Container Network Model (CNM)

REF: https://success.docker.com/article/networking

Alt text

(Image source: docs.docker.com)

  1. A Sandbox contains the configuration of a container’s network stack. This includes management of the container’s interfaces, routing table, and DNS settings. An implementation of a Sandbox could be a Linux Network Namespace, a FreeBSD Jail, or other similar concept. A Sandbox may contain many endpoints from multiple networks.

  2. An Endpoint joins a Sandbox to a Network. The Endpoint construct exists so the actual connection to the network can be abstracted away from the application.

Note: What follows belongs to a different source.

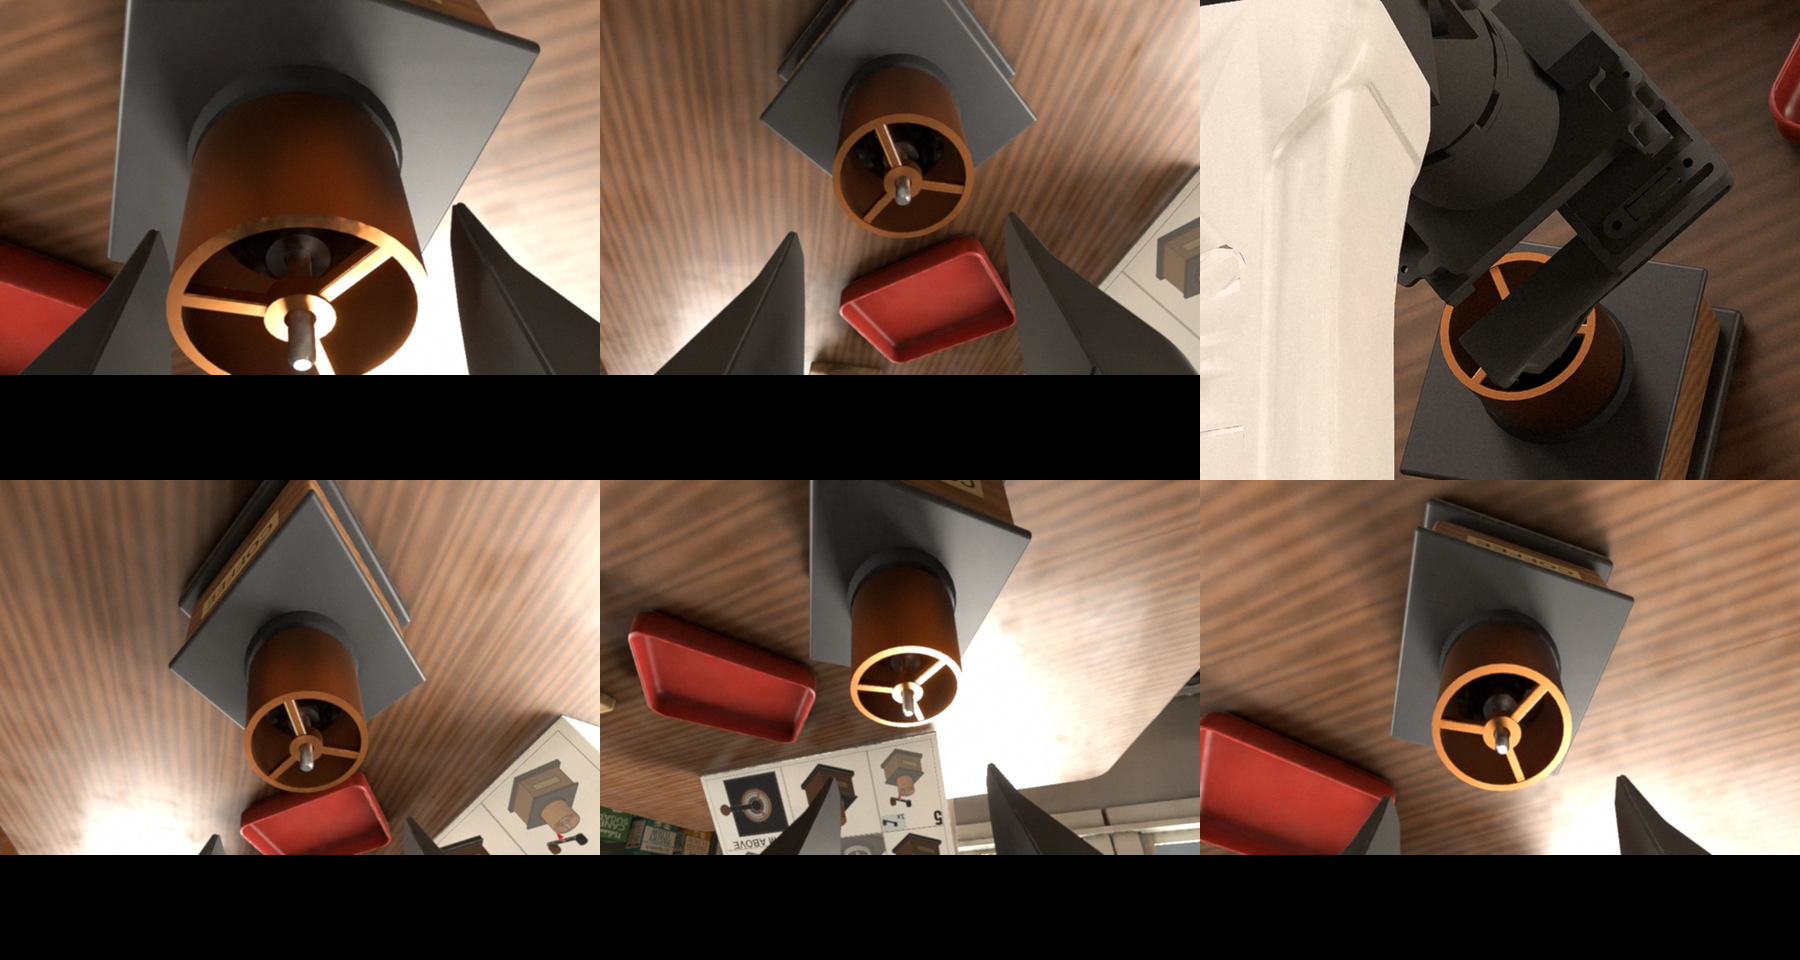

This helps maintain portability so that a service can use different types of network drivers without being concerned with how it’s connected to that network.

  3. The CNM does not specify a Network in terms of the OSI model. An implementation of a Network could be a Linux bridge, a VLAN, etc. A Network is a collection of endpoints that have connectivity between them. Endpoints that are not connected to a network do not have connectivity on a network.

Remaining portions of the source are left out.